Two days ago, I managed to talk my father into reading Rooster the rooster. A short story previously published in its designated place here at the Box, and submitted to a Creative Writing professor. Rooster the rooster was read by many people. I read it aloud to my sister when I finished it, we were in the car heading home and I was thrilled that the tale was finished. So thrilled was I, that I could not wait to get home for her to know about it. So I started reading.

I did not use the voice I imagined I would use if I read the story. The narrative voice I used was quite different, and very unexpected. It was pretty casual though, I thought such a step would rob the story of its satire, but it didn’t.

So my father agreed to read the two papers I put in his lap as he watched TV. He asked what the papers were about, and I said “Oh, just read!”. Much to my content, he complied.

I sat on a couch close at hand, and I waited for the comments. My father, you see, has his own architecture of thought. He doesn’t always quite get the jest of what I say or write, and that makes the process all the more pleasant.
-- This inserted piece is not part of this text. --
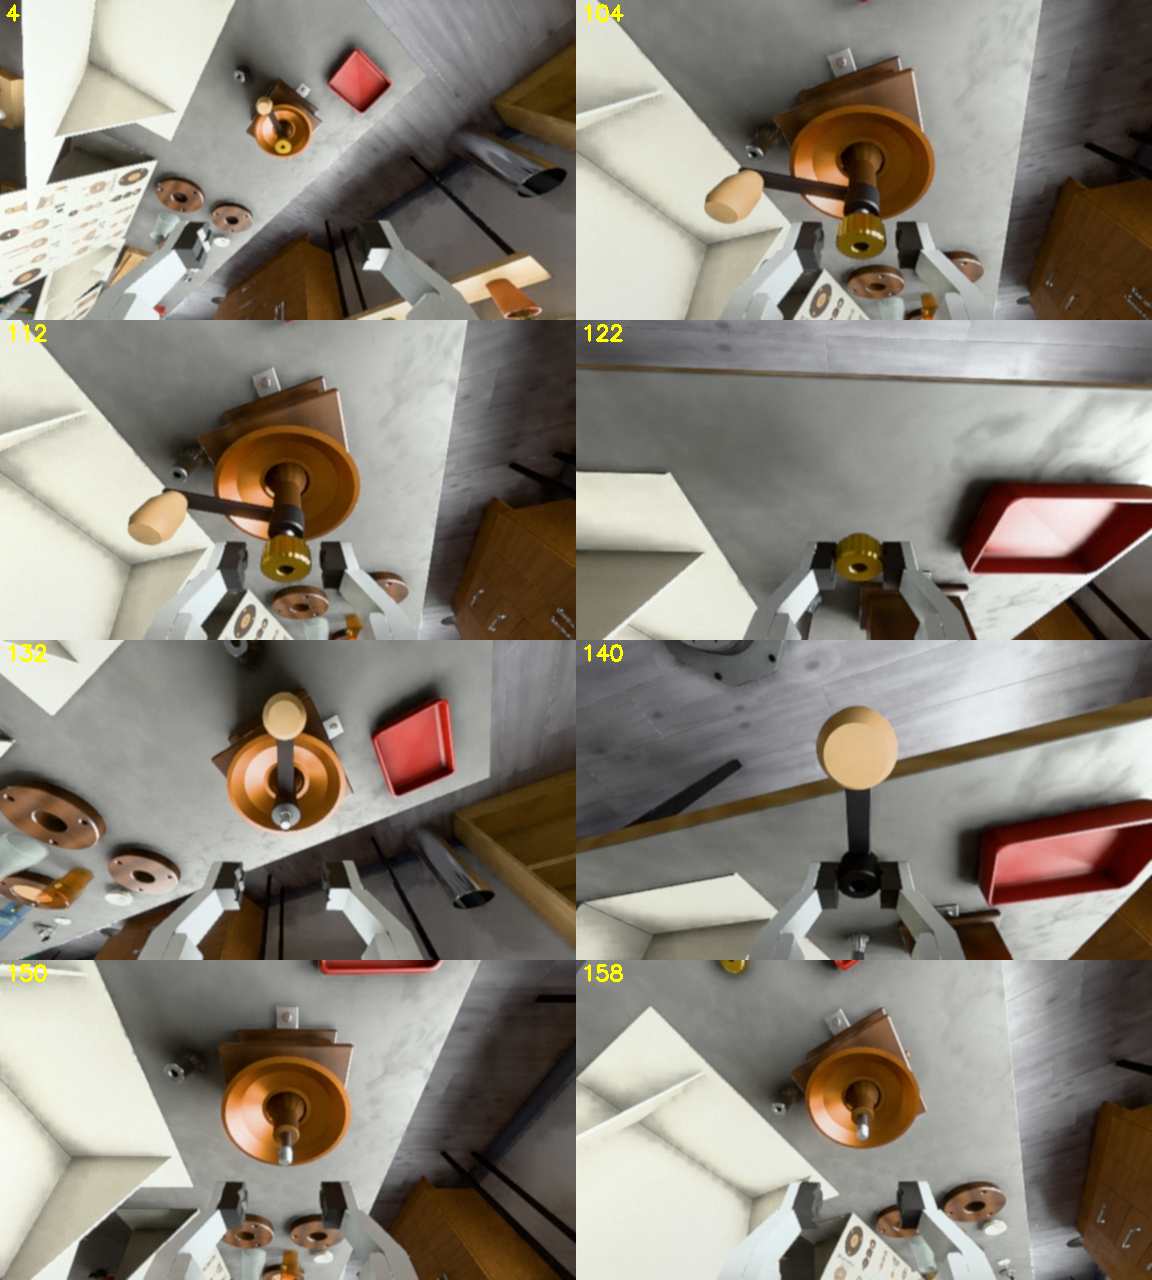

I sometimes have his temper and when he fails to understand what I mean by something, I normally use this temper if my conduct is not checked.

Not to speak too long of details that contribute nothing to this entry’s core, I will proceed with the logical sequence of events. So there I was, sitting on a couch looking at my father as he put on his glasses and started reading the passages I composed.

Now he smiled, then he laughed. He threw a stylistic remark my way but I talked it away, explaining the reason behind the deliberate glitch. “But that belongs here, because…It’s all deliberate, you know what I’m saying” -”Ahhh. So you meant to say such and such eh? That’s smart” - “Why of course!”.

So went our brief conversation. The way my father reacted to the piece was amazing. It made me see, first hand, what a reader with a completely different line of thought would juice out of it. He smiled, and that was proof enough for me to feel that he was able to relate to it. That is my writer’s ecstasy.